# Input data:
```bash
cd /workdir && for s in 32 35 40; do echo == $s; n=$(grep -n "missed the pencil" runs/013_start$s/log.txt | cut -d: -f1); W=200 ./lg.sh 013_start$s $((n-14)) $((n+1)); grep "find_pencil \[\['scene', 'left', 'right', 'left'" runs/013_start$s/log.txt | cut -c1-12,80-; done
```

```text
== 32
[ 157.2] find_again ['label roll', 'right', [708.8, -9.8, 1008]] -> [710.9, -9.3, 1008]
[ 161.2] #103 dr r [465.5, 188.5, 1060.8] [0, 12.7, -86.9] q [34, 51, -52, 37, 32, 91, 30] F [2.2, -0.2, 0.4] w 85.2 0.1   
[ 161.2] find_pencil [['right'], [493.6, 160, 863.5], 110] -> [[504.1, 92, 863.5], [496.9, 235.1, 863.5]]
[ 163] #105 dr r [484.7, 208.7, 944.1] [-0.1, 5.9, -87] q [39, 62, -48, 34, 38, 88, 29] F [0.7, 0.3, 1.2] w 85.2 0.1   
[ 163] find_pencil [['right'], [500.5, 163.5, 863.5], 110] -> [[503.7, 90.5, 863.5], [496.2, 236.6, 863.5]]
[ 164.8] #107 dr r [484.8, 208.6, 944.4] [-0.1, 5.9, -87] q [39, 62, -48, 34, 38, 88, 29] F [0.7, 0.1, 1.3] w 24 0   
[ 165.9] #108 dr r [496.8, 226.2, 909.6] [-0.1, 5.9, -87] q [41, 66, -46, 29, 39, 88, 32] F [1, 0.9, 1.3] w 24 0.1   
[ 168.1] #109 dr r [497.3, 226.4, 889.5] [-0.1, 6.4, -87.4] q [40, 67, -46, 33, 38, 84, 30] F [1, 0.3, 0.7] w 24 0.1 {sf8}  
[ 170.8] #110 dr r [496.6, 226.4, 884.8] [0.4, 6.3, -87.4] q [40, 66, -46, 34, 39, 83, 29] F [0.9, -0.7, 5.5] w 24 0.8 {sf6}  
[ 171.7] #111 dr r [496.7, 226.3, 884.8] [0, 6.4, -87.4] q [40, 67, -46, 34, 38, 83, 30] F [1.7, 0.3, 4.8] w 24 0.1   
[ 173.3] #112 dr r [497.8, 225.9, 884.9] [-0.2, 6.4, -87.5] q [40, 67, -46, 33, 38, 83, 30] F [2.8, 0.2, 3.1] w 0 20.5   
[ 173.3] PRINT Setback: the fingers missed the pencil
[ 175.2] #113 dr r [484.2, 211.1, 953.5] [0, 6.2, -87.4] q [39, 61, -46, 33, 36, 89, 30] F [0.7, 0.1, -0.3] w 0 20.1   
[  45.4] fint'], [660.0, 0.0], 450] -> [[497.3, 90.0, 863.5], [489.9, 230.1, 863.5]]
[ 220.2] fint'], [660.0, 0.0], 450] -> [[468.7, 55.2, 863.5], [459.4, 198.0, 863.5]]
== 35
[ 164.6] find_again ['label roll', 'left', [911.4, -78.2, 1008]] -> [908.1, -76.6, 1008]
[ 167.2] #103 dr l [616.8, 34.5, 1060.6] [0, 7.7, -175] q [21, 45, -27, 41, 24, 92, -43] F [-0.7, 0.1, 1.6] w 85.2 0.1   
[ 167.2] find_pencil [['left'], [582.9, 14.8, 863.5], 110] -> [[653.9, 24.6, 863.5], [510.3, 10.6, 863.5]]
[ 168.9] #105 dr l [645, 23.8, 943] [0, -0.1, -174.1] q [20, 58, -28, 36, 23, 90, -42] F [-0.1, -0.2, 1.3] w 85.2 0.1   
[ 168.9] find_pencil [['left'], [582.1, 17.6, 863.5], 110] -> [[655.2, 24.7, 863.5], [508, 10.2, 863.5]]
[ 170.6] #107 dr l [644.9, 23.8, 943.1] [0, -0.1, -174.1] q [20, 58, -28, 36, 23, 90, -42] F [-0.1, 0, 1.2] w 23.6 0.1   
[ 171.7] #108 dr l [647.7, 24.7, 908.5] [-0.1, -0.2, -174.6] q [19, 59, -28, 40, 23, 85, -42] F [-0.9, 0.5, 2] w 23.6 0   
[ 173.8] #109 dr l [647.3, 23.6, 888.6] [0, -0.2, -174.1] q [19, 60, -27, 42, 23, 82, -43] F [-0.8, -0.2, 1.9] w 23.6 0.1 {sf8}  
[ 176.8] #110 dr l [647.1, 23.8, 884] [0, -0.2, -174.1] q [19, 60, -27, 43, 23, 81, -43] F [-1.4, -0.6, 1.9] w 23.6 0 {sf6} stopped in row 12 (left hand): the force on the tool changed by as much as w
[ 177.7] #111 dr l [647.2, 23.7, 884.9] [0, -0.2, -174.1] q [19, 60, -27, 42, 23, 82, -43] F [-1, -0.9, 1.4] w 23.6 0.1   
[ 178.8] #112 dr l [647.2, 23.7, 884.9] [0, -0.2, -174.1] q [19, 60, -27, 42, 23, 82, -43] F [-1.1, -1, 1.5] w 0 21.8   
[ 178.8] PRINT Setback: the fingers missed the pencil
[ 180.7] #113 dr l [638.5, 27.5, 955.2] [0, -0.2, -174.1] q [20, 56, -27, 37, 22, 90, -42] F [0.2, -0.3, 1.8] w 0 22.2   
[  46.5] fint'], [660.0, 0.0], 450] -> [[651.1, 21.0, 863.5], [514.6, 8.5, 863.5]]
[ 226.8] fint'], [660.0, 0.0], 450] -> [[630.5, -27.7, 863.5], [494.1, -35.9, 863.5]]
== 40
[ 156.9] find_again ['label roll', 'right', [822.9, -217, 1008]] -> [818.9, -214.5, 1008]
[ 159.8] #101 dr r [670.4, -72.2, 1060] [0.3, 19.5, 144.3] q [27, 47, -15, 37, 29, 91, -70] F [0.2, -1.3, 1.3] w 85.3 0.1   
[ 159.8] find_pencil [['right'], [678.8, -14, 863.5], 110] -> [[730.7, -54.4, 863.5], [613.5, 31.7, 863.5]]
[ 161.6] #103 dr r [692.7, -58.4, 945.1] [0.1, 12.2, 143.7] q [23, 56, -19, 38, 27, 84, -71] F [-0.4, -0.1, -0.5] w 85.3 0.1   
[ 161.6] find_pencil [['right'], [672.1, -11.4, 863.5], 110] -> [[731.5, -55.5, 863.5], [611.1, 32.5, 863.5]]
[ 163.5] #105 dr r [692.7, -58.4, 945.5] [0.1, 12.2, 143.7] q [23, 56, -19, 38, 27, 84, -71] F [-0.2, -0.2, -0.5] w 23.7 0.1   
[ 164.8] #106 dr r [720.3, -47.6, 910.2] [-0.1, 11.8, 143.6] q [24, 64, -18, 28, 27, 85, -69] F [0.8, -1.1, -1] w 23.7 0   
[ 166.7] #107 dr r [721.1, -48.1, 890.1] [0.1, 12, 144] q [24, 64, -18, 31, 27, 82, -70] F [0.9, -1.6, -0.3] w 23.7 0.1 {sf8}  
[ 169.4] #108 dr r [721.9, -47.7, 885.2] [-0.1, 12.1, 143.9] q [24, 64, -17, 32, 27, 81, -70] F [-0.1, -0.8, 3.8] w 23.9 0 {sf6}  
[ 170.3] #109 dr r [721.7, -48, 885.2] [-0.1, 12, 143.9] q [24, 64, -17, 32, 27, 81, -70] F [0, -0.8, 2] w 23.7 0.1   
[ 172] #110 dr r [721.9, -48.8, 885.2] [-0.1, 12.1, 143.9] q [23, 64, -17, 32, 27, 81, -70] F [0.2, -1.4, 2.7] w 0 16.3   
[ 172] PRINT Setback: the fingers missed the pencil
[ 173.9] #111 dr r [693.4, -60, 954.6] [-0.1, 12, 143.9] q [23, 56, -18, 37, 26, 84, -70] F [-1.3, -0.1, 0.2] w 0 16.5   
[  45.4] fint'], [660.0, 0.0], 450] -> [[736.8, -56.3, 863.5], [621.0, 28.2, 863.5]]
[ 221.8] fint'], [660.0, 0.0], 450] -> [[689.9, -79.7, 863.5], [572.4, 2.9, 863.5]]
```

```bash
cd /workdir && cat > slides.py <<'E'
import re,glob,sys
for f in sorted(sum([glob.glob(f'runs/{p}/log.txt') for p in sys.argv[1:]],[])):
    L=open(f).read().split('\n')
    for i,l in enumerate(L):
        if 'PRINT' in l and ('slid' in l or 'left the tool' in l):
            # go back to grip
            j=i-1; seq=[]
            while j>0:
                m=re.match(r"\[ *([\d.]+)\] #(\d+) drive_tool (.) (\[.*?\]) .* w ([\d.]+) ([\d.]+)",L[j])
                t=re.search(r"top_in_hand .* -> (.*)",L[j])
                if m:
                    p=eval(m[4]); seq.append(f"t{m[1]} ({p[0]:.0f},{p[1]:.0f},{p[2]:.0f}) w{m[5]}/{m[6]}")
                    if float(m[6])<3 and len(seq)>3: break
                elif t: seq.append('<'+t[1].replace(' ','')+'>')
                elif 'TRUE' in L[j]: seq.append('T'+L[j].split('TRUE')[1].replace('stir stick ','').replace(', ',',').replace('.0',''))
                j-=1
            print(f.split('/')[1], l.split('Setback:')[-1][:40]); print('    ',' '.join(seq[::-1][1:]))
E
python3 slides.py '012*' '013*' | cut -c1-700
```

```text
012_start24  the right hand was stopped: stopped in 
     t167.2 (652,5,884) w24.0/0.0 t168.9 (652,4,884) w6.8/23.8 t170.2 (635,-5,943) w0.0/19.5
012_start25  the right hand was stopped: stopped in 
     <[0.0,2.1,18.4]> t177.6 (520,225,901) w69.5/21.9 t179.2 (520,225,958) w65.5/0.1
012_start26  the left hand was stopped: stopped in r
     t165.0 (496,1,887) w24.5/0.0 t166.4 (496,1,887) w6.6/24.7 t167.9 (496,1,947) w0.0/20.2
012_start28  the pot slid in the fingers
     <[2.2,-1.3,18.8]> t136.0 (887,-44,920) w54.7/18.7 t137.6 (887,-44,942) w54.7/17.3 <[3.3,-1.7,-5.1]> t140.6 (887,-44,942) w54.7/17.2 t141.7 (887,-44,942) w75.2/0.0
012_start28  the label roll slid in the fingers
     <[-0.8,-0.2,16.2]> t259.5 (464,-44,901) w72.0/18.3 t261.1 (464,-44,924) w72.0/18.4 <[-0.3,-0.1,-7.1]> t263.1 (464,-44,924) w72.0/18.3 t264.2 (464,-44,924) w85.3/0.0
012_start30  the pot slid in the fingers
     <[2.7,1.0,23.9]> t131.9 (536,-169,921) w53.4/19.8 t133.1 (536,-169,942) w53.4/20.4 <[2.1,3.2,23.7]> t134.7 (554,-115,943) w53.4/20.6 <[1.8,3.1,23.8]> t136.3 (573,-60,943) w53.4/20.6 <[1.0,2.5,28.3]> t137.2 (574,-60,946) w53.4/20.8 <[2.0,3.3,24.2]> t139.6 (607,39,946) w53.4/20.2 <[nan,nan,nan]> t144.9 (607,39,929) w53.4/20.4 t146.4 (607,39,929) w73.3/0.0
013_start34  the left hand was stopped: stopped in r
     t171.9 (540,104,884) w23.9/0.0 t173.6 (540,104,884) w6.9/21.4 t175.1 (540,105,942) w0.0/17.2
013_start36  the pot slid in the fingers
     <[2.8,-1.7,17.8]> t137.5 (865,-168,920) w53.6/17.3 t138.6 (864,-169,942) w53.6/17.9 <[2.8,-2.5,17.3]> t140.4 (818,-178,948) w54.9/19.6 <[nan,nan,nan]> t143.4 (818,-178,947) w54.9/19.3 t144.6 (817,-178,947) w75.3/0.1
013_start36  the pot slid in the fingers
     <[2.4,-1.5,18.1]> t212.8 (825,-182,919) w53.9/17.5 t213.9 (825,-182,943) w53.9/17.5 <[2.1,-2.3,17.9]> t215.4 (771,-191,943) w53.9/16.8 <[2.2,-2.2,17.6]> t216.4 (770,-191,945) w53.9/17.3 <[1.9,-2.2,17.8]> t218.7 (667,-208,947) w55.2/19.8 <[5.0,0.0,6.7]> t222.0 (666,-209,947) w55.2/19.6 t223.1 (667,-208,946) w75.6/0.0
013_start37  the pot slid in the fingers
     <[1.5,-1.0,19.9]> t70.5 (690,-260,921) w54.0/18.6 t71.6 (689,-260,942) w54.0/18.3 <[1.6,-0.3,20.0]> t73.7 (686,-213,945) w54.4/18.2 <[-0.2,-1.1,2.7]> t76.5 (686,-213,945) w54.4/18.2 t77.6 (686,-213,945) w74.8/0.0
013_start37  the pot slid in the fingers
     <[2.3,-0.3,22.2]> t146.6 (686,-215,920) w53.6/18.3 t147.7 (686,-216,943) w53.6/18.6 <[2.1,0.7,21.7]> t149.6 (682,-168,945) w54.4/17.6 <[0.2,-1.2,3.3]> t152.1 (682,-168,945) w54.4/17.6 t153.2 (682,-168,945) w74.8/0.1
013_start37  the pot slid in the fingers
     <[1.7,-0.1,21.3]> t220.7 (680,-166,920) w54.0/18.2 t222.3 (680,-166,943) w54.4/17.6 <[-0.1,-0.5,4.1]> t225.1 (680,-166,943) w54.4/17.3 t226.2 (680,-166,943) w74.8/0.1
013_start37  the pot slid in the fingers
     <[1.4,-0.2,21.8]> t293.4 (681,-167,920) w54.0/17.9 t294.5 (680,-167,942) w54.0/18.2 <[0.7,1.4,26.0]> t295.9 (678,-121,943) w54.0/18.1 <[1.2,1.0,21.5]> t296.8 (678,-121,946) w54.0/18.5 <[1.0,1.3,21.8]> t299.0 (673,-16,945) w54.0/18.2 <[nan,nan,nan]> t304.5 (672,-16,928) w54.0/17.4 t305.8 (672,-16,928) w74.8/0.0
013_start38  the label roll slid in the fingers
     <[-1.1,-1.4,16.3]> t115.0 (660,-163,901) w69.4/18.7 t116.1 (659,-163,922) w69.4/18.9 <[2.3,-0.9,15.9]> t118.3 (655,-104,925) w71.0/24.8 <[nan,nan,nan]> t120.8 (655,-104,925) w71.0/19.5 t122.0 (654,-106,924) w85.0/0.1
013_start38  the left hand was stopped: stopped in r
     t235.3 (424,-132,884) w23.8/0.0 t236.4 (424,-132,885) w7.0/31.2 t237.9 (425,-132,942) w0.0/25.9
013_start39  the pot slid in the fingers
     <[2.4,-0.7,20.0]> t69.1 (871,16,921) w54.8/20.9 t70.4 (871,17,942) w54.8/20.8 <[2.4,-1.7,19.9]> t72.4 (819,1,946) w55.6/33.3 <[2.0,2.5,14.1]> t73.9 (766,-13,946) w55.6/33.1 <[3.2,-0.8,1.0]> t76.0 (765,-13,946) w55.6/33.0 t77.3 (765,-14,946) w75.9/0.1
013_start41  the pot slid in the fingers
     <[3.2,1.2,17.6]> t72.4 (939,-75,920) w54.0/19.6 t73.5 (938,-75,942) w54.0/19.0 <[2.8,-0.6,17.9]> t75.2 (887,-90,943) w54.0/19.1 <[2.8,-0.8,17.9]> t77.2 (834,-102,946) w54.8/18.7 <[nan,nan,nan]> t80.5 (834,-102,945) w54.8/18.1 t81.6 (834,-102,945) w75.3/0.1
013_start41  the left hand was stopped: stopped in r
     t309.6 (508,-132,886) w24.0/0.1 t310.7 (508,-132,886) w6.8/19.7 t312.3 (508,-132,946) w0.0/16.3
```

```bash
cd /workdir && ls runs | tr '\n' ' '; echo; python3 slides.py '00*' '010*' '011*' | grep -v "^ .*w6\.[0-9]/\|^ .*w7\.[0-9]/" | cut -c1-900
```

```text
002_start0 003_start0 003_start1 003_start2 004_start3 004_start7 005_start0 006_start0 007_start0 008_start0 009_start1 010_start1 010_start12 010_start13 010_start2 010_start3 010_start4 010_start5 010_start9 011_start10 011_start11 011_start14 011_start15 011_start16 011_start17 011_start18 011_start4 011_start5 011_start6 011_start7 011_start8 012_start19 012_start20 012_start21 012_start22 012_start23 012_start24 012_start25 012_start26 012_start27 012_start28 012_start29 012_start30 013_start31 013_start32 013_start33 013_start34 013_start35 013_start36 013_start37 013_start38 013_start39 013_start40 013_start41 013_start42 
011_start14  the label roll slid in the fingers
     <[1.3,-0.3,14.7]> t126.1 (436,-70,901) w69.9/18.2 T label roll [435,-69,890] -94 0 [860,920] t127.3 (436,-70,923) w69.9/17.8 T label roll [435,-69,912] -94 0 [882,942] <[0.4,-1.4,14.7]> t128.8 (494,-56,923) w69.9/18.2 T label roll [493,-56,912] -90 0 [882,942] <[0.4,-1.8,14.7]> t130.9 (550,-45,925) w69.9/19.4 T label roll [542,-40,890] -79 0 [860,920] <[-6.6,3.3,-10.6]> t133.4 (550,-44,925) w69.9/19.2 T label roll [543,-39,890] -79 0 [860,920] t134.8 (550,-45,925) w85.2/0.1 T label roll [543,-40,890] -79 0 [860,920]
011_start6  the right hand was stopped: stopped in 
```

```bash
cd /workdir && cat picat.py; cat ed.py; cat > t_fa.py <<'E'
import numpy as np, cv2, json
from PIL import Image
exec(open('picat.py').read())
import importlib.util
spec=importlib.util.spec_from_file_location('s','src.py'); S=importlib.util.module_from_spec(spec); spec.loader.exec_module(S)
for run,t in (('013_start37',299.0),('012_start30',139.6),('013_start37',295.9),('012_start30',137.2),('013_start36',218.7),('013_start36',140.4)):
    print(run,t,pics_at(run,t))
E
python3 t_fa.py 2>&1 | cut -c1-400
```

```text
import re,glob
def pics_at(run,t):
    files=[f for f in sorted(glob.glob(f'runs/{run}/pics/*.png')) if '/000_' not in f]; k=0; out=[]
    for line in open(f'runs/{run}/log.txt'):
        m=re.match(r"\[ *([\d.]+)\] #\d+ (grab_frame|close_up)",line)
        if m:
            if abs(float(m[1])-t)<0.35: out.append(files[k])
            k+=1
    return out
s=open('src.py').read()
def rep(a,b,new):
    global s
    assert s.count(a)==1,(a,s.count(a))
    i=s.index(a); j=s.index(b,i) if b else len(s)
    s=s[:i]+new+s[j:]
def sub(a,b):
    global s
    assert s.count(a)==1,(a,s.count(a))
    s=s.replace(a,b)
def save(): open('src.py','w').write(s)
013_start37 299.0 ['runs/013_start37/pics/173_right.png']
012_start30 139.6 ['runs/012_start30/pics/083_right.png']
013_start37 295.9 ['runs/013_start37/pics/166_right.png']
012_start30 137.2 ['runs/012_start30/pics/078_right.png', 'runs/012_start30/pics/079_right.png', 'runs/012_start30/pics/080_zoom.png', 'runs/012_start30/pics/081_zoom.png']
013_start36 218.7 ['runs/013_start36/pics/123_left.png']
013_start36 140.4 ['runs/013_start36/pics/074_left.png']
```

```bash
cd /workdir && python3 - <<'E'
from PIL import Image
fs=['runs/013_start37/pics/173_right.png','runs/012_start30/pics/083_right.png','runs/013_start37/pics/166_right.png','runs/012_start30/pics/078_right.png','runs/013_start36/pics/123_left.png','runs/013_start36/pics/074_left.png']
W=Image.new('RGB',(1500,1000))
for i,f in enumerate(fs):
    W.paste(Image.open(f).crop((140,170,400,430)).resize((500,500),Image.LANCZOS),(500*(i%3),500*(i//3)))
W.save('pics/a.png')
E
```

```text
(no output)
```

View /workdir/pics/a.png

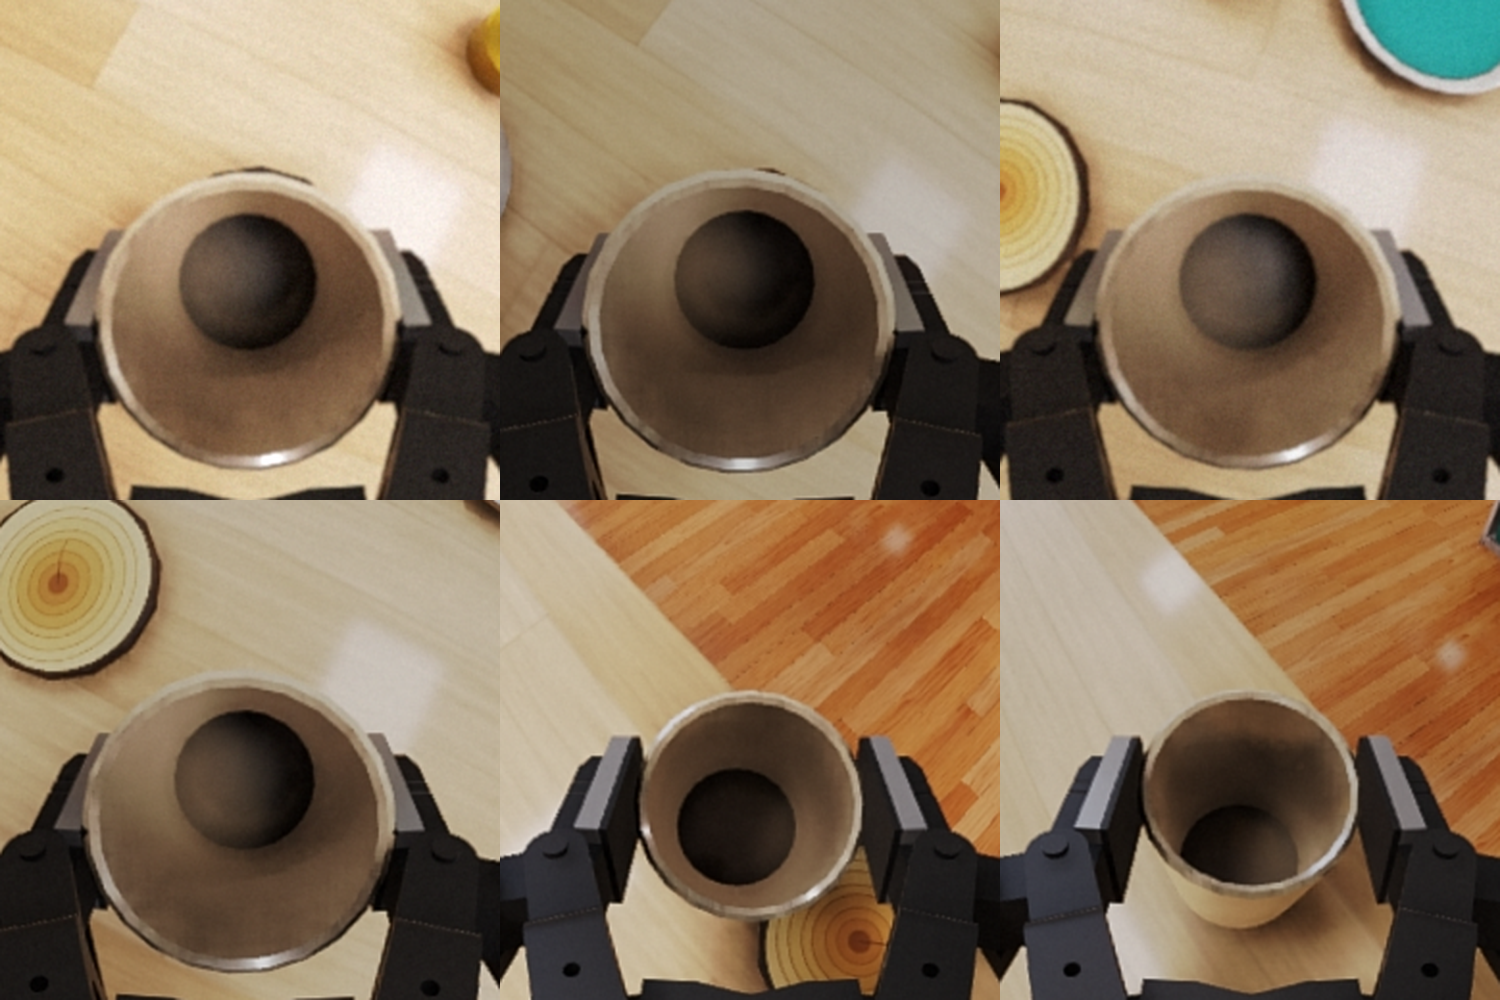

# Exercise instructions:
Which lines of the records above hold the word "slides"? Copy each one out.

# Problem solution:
cd /workdir && cat > slides.py <<'E'
python3 slides.py '012*' '013*' | cut -c1-700
cd /workdir && ls runs | tr '\n' ' '; echo; python3 slides.py '00*' '010*' '011*' | grep -v "^ .*w6\.[0-9]/\|^ .*w7\.[0-9]/" | cut -c1-900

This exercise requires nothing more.